Neuroanatomical phenotypes in mental illness: identifying convergent and divergent cortical phenotypes across autism, ADHD and schizophrenia.
Park MTM., Raznahan A., Shaw P., Gogtay N., Lerch JP., Chakravarty MM.
BACKGROUND: There is evidence suggesting neuropsychiatric disorders share genomic, cognitive and clinical features. Here, we ask if autism-spectrum disorders (ASD), attention-deficit/hyperactivity disorder (ADHD) and schizophrenia share neuroanatomical variations. METHODS: First, we used measures of cortical anatomy to estimate spatial overlap of neuroanatomical variation using univariate methods. Next, we developed a novel methodology to determine whether cortical deficits specifically target or are "enriched" within functional resting-state networks. RESULTS: We found cortical anomalies were preferentially enriched across functional networks rather than clustering spatially.
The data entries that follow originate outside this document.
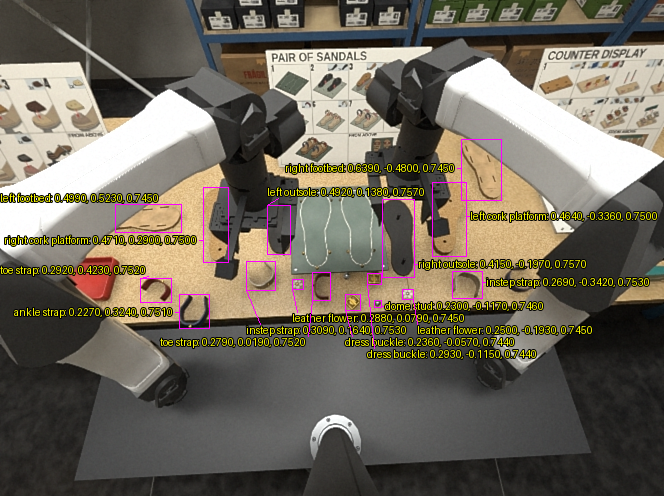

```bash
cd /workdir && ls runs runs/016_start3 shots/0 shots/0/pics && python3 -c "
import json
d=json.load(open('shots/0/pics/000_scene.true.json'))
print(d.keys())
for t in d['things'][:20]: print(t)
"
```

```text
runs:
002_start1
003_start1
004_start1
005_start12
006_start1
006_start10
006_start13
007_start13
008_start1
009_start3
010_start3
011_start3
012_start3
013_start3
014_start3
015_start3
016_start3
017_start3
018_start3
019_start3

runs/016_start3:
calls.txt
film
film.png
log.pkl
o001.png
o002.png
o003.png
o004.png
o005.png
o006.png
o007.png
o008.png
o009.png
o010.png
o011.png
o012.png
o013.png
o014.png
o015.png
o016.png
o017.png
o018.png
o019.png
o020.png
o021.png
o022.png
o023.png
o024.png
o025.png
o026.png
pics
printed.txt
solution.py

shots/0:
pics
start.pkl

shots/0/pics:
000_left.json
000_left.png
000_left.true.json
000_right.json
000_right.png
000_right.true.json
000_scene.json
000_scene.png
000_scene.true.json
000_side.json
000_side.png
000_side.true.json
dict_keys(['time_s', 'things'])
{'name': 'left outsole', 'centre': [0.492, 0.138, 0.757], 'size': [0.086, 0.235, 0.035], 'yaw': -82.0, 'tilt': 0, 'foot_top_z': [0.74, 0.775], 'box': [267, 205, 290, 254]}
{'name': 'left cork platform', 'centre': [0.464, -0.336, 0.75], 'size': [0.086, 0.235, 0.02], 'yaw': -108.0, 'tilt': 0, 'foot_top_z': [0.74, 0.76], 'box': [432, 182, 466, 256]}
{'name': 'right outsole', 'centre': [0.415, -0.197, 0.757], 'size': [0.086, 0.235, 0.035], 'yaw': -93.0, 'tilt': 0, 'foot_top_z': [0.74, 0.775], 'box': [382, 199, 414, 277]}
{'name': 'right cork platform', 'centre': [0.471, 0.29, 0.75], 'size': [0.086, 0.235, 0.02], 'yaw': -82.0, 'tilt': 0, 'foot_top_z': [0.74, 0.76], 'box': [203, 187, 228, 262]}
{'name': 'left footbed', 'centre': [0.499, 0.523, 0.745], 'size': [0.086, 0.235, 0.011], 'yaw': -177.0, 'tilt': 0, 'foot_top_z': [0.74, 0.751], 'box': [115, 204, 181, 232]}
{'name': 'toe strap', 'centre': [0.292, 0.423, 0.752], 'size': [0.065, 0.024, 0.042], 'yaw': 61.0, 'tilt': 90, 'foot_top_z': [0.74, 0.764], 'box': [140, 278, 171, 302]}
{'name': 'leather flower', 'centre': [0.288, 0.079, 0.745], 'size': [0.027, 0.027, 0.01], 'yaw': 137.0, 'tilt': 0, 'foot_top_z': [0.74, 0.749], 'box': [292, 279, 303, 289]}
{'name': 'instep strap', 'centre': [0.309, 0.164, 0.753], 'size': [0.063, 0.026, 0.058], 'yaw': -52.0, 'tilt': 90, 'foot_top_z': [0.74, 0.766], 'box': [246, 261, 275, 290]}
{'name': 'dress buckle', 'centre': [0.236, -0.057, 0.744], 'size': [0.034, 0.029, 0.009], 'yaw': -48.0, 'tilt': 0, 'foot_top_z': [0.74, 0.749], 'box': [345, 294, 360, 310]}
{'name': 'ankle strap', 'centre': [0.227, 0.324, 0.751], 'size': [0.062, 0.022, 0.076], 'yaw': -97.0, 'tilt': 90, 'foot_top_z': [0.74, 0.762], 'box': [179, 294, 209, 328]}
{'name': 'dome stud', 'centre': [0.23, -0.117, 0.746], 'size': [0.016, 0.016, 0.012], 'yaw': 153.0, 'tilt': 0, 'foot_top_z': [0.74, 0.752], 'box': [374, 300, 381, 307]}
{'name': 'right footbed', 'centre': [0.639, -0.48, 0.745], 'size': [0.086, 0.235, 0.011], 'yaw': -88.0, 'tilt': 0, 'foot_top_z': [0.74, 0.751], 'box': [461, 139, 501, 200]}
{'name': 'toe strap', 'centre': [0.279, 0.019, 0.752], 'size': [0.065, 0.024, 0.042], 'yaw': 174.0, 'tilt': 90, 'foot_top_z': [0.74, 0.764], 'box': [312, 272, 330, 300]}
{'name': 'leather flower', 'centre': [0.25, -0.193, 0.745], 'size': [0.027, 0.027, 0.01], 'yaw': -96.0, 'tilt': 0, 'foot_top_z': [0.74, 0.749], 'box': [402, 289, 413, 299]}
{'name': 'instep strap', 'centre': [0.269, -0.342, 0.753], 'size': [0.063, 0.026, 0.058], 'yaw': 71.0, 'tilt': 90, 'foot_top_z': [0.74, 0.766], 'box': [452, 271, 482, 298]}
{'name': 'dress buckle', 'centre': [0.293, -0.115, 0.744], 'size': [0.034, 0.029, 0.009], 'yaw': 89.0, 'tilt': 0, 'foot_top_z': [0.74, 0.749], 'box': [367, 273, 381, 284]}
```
Specifically, cortical thickness showed significant enrichment between patients with ASD and those with ADHD in the default mode network, between patients with ASD and those with schizophrenia in the frontoparietal and limbic networks, and between patients with ADHD and those with schizophrenia in the ventral attention network. Networks enriched in cortical thickness anomalies were also strongly represented in functional MRI results (Neurosynth; r = 0.64, p = 0.032). LIMITATIONS: We did not account for variable symptom dimensions and severity in patient populations, and our cross-sectional design prevented longitudinal analyses of developmental trajectories. CONCLUSION: These findings suggest that common deficits across neuropsychiatric disorders cannot simply be characterized as arising out of local changes in cortical grey matter, but rather as entities of both local and systemic alterations targeting brain networks.